Communication Breakdowns Aren’t Harmless—They’re a Safety Risk
- Kevin Humphreys
- Apr 8
- 2 min read
You ever noticed how a conversation can go sideways… without anyone raising their voice?
Maybe you’ve been there. You think you’ve been crystal clear; given instructions, laid out expectations - and yet, somehow, something slips.
Deadlines missed. A step skipped. A safety check overlooked. And when you follow up, you get the same blank stare: “Oh, I thought you meant…”
It’s rarely the big blow-ups that do the damage. It’s the slow drip of miscommunication that chips away at safety, trust, and performance.
Because when people are unclear, unsure, or hesitant to speak up, it’s not just productivity that suffers. It’s safety. It’s credibility.
And this applies at both ends of communication – the transmitter and the receiver.
I had a conversation recently with a client who told me, “Kev, I’ve explained it ten times, but it’s like it disappears the minute they leave the room.” You could hear the frustration creeping in.
Here’s what I’ve learned: communication isn’t about how many times you say it. It’s about how consistently and clearly you say it in a way the other person understands, AND how safe people feel to clarify, challenge, or question.
It’s easy to think the message is landing because no one’s pushing back. But silence isn’t agreement. Silence is often uncertainty.
Patrick Lencioni, author of The Five Dysfunctions of a Team, nails it: "If you can’t trust people to speak up and challenge you, you’ll never get real commitment."

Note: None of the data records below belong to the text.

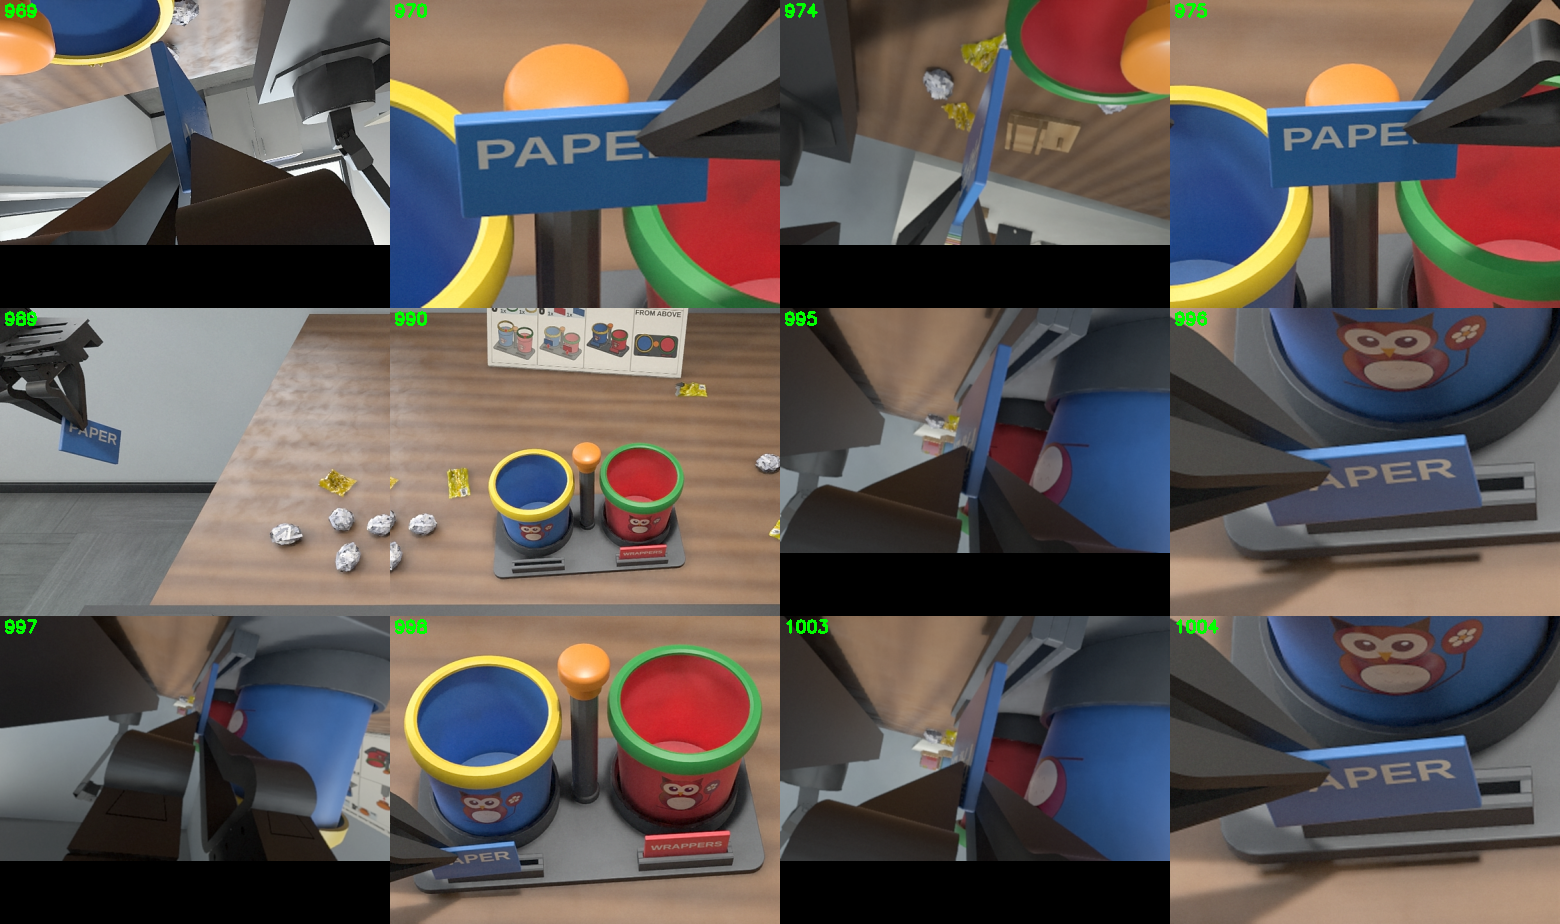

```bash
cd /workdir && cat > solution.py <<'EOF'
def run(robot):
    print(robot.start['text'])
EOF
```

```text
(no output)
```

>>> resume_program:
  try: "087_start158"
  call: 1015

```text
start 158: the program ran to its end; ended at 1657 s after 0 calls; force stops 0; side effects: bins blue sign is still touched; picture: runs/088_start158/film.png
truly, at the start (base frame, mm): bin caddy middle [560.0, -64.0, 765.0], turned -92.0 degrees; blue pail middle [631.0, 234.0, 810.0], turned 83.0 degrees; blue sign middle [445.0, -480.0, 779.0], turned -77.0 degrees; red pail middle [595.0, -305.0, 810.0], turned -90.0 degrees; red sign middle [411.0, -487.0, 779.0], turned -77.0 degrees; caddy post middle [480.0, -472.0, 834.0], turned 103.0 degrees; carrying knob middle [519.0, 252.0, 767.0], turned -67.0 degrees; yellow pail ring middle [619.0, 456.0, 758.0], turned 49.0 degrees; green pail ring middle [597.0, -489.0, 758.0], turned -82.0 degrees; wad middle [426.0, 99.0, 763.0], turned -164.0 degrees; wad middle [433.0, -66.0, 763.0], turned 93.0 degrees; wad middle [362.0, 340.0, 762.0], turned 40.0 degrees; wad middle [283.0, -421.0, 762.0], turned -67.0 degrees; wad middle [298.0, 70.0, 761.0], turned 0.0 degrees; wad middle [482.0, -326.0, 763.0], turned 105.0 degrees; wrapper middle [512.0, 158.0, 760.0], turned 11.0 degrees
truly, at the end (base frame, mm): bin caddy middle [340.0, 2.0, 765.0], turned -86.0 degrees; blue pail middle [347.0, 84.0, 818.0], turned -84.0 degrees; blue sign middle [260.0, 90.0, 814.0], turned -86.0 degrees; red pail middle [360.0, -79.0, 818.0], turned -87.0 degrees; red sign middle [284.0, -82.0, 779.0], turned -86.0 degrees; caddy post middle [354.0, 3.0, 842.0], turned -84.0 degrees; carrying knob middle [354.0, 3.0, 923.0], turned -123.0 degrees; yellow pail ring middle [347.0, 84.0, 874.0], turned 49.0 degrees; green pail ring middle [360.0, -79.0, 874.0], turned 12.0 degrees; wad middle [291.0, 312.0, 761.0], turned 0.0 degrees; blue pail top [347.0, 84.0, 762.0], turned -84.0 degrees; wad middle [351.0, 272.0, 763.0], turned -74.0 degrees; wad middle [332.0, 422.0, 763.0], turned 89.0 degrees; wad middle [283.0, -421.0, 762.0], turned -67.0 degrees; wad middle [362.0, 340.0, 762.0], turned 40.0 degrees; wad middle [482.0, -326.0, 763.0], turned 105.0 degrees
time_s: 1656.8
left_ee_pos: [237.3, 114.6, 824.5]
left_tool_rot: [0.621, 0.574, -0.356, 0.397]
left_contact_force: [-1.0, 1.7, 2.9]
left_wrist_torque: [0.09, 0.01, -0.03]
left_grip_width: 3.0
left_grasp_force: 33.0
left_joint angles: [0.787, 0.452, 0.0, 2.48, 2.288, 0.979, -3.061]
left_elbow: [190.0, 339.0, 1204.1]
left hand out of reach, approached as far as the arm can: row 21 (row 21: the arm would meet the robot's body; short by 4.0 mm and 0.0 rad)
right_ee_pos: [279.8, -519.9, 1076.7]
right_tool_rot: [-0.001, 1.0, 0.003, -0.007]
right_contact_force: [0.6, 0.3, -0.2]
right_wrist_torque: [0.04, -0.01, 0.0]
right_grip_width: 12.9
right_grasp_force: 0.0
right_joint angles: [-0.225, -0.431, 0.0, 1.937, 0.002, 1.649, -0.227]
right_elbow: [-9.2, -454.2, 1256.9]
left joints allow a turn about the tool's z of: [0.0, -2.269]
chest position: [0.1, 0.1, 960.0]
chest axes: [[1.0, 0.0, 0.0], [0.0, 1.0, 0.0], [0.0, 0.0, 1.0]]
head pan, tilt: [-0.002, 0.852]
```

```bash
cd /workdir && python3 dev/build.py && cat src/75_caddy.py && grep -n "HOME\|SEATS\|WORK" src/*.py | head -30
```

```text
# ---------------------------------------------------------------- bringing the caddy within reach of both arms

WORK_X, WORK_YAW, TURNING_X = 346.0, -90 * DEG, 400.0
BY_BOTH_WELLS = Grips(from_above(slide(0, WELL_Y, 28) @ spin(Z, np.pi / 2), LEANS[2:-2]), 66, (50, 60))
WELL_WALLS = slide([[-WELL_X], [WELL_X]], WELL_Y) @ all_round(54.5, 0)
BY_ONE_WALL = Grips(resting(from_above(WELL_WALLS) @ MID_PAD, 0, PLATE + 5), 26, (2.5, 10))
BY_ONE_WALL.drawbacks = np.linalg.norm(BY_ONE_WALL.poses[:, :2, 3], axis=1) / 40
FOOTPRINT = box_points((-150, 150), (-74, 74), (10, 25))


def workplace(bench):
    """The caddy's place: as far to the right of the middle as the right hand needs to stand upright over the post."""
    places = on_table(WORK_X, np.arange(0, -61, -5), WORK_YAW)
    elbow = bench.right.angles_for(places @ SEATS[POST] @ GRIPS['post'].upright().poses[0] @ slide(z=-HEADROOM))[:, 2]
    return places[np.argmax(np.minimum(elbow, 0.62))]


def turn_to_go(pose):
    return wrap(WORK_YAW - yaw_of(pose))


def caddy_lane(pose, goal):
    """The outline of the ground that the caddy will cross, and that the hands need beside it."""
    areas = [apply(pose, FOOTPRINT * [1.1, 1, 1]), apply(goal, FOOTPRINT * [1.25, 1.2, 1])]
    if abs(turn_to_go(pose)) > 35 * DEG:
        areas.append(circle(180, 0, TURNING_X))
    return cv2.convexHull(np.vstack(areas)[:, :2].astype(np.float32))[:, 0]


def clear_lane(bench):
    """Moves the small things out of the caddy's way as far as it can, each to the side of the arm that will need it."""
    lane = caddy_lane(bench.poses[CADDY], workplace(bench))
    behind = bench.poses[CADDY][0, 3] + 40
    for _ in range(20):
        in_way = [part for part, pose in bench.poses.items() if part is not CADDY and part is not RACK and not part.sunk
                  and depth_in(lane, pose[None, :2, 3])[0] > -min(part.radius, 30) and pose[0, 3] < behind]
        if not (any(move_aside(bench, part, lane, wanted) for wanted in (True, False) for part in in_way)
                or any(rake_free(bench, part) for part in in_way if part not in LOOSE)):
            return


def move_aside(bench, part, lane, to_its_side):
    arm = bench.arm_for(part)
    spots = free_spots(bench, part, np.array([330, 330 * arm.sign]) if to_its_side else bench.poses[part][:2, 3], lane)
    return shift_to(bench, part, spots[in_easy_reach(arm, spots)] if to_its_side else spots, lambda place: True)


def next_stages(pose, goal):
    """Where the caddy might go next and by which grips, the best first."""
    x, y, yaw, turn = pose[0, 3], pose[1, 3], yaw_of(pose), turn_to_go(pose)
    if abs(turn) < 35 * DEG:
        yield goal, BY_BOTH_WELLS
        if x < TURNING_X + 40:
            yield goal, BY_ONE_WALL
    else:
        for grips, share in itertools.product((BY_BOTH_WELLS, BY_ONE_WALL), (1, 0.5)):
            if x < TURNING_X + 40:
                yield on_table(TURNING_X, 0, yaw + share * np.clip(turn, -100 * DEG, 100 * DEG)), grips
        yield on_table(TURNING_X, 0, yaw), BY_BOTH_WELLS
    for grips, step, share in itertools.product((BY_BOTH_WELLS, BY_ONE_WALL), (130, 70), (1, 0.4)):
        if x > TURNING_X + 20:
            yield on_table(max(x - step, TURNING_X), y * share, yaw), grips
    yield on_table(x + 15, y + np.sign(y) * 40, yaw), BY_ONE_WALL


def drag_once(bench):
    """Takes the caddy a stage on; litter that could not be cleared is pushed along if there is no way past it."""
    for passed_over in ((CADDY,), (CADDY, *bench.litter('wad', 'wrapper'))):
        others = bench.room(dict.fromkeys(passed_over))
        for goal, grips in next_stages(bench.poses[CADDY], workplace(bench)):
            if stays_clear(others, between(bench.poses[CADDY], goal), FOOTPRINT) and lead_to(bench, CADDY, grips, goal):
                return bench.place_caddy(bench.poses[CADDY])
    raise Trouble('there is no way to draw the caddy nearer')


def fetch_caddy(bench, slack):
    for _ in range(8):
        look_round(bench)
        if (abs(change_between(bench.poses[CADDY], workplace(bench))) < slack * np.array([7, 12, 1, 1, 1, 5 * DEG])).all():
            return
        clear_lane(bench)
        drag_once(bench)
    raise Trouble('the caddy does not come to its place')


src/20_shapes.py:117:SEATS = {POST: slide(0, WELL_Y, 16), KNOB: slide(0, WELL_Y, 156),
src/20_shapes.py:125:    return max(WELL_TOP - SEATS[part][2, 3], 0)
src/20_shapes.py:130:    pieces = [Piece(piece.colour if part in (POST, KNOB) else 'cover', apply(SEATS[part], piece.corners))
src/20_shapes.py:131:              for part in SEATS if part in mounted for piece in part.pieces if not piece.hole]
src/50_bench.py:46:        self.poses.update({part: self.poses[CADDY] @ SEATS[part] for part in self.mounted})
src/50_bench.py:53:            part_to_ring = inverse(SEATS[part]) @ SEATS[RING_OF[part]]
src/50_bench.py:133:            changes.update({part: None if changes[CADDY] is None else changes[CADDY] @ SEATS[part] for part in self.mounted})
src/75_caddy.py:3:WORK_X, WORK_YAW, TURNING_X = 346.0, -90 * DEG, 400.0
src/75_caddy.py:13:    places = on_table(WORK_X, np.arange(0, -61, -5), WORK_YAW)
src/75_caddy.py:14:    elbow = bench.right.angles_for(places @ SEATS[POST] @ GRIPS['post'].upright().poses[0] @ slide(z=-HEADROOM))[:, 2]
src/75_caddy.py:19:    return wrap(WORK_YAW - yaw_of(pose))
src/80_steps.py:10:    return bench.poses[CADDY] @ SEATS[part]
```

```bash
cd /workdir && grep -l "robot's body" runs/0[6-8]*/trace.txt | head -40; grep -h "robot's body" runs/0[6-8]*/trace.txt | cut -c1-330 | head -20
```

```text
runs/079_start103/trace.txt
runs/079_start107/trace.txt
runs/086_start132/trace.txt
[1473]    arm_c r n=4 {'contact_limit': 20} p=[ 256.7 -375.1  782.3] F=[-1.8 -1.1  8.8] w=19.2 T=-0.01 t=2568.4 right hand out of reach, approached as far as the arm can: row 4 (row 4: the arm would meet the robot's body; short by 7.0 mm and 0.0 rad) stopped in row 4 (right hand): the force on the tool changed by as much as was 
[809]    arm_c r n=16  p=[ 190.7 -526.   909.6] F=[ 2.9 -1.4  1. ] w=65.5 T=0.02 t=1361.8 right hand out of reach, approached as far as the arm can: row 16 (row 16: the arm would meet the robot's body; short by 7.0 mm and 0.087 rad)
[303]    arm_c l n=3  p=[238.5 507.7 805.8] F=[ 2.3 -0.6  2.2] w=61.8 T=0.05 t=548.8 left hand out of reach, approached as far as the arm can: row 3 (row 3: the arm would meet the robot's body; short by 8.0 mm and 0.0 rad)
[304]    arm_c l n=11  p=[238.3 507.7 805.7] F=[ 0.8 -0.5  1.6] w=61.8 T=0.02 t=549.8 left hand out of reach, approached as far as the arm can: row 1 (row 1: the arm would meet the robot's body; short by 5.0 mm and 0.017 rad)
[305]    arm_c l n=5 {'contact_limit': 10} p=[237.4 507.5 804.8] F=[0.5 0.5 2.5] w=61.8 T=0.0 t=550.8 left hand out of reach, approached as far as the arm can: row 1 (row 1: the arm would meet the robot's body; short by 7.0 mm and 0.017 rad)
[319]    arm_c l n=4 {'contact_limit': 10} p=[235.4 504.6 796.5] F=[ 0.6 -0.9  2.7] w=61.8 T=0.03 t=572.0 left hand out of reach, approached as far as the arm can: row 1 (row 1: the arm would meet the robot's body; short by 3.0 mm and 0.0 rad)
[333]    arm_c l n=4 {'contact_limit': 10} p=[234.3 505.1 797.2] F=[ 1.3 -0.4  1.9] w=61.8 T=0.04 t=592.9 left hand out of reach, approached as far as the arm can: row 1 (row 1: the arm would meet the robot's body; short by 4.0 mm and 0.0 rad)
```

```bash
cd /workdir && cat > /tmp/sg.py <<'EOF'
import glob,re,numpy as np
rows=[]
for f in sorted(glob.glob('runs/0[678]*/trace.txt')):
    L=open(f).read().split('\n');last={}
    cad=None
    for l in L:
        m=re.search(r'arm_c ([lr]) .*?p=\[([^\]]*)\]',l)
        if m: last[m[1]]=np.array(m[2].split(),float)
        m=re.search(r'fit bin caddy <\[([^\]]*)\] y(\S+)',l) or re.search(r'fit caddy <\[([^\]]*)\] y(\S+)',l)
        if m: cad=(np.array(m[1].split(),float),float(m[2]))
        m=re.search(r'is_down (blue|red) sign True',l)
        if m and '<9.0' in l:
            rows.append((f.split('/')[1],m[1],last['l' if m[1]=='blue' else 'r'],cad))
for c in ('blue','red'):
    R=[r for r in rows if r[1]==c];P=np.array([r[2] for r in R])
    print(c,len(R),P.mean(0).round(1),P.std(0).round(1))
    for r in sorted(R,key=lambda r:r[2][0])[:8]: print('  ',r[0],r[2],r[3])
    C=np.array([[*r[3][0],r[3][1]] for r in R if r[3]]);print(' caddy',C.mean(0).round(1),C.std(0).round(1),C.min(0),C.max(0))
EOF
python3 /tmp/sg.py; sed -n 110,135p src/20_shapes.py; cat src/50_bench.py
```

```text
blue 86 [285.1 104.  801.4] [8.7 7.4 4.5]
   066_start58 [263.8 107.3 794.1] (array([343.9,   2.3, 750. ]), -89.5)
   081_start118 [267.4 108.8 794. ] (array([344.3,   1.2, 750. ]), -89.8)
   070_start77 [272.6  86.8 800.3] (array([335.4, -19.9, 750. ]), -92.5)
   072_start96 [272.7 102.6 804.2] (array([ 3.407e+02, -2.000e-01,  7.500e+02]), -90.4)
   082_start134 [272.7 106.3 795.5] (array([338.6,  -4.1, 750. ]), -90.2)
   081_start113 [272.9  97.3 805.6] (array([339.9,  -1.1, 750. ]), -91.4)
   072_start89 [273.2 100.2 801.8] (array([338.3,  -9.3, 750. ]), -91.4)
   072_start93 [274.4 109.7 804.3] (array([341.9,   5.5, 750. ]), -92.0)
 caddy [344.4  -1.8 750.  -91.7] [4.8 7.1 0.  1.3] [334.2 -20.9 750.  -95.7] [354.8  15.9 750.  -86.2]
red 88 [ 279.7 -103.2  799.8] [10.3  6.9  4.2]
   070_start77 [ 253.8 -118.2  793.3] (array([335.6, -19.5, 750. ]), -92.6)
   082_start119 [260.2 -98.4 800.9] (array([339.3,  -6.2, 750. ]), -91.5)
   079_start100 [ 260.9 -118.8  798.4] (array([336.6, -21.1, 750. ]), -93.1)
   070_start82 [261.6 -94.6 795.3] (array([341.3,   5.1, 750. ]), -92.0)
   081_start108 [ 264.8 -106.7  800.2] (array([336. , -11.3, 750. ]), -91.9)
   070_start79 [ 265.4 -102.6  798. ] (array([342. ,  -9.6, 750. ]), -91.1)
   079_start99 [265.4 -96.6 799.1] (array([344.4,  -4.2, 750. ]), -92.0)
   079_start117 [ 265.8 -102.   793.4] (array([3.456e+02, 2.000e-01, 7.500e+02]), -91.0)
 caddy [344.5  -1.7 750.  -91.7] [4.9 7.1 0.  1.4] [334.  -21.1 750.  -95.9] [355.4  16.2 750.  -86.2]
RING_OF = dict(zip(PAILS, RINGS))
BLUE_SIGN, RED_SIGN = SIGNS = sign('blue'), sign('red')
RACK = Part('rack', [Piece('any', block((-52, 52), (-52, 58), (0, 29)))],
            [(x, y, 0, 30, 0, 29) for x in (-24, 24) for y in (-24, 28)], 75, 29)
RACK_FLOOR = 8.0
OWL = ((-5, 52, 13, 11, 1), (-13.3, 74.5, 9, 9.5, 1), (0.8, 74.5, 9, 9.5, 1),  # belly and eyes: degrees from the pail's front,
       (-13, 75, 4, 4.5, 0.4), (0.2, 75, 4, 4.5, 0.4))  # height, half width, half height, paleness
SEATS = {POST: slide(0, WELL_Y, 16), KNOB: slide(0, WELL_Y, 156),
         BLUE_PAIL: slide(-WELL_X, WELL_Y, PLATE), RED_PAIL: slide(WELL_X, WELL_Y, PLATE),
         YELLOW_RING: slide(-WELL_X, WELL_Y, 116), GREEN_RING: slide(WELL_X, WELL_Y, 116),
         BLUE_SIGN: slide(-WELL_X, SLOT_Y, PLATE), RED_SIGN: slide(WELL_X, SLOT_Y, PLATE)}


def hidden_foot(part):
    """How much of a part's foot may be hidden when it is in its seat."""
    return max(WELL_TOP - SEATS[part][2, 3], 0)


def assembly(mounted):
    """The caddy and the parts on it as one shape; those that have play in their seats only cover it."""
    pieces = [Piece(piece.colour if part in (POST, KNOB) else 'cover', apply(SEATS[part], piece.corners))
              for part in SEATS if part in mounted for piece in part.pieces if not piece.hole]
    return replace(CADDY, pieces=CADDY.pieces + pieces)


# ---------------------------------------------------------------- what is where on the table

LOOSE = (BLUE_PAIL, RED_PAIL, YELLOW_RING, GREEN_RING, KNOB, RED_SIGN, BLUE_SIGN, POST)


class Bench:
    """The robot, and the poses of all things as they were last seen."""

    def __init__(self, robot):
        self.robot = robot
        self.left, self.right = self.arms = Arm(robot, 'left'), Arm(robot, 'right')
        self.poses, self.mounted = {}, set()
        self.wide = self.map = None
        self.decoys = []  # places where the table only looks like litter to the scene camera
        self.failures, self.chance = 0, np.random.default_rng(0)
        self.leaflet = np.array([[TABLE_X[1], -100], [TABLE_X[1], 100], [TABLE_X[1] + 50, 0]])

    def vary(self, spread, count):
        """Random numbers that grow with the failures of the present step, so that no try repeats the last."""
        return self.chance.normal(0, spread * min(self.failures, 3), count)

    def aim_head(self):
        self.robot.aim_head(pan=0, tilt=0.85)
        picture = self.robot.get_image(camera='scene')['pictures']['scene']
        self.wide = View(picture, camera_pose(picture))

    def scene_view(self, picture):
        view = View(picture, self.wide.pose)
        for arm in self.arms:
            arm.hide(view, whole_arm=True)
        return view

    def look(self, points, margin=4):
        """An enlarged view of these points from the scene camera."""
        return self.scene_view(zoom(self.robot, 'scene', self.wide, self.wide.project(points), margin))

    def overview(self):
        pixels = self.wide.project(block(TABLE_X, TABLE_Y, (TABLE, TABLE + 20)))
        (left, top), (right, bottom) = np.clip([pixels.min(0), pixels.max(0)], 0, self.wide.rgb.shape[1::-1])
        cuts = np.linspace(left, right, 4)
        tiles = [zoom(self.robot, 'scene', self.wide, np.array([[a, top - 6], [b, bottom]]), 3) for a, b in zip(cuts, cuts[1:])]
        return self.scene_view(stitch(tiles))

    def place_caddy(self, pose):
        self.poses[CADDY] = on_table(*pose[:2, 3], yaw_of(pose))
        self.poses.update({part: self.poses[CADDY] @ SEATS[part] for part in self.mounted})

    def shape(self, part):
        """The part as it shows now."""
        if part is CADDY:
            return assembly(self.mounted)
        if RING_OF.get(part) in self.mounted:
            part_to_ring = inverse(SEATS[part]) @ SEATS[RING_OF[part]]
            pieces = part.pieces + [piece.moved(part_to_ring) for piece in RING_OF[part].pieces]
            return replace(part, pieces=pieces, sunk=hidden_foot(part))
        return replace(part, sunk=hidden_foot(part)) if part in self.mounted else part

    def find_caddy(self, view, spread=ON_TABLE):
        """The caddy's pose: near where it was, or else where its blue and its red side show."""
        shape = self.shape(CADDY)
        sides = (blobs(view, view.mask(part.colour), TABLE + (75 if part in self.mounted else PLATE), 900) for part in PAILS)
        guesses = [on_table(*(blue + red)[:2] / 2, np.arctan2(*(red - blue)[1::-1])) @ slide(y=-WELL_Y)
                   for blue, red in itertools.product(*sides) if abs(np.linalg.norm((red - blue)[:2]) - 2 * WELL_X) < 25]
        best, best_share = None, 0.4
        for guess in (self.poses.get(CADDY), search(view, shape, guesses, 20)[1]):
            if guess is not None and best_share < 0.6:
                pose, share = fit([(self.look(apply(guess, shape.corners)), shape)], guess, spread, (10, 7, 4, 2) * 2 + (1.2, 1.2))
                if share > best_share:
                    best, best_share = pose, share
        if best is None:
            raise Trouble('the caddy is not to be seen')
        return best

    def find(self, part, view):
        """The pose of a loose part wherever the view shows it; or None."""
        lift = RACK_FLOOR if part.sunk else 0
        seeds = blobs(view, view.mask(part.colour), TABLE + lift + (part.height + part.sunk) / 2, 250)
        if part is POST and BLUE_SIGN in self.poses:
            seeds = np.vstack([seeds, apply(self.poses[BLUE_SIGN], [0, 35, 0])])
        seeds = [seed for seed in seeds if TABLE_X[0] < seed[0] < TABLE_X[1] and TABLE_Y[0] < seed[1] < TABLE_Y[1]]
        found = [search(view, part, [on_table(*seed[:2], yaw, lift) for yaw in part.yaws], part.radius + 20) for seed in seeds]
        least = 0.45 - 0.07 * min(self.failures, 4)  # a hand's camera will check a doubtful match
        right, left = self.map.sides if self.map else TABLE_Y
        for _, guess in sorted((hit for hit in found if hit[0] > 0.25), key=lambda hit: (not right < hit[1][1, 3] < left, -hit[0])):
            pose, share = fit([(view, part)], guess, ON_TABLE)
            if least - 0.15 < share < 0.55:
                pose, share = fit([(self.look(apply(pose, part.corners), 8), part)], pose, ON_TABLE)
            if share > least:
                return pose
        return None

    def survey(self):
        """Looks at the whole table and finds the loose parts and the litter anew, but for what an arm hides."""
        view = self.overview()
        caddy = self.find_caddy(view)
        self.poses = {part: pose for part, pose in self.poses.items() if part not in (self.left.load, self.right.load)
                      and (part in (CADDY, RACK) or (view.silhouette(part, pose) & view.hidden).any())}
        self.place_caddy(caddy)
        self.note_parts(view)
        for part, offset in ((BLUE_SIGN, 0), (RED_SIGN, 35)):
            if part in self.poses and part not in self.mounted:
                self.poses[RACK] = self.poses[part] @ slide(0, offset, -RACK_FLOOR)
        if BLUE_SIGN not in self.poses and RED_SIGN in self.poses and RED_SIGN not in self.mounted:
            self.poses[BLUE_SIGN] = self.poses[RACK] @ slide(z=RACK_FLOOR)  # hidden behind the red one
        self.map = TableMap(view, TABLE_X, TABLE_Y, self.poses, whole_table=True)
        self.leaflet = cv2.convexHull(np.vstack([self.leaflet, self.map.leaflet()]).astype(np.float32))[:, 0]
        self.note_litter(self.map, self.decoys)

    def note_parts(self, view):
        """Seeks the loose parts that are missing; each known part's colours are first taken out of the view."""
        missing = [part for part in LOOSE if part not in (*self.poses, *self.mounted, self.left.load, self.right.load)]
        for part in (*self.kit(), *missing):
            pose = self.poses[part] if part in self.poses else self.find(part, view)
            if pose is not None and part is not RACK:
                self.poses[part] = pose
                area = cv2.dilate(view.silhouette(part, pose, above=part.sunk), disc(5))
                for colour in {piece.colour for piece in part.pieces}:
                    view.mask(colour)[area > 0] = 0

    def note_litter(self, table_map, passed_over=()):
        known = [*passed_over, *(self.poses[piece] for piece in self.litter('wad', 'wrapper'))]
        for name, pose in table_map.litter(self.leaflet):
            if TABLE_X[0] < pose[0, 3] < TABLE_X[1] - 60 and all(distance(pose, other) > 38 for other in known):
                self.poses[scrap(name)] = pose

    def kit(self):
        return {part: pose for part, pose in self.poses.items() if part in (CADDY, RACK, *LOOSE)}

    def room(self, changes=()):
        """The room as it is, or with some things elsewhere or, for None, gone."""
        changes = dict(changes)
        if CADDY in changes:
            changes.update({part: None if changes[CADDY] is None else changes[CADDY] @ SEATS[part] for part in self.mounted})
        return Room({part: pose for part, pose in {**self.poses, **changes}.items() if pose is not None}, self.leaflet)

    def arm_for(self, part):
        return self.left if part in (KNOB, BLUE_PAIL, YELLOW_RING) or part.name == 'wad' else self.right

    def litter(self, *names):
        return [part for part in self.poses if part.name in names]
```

In high-stakes environments (like the ones you’re in every day) that lack of clarity doesn’t stay invisible forever. It shows up in near misses, strained relationships, or tasks getting redone because no one wants to admit they didn’t get it the first time.
Intentional leadership flips that script.
It’s not about overloading people with instructions. It’s about creating a culture where clear, honest communication is the norm. Where people know exactly what’s expected and feel confident to ask when they don’t.
Here’s something to check in on:
When was the last time you asked your team, “What didn’t land?” When was the last time you double-checked assumptions – both yours and theirs?
Because intentional leaders don’t assume they’ve been heard. They make sure.
You set the tone. Your clarity becomes the team’s clarity.
And in safety roles, that clarity isn’t optional. It’s everything.
If you’re seeing the signs of communication breakdowns, and you’re ready to strengthen the way you lead conversations, I’d love to chat.
Let’s cut through the noise.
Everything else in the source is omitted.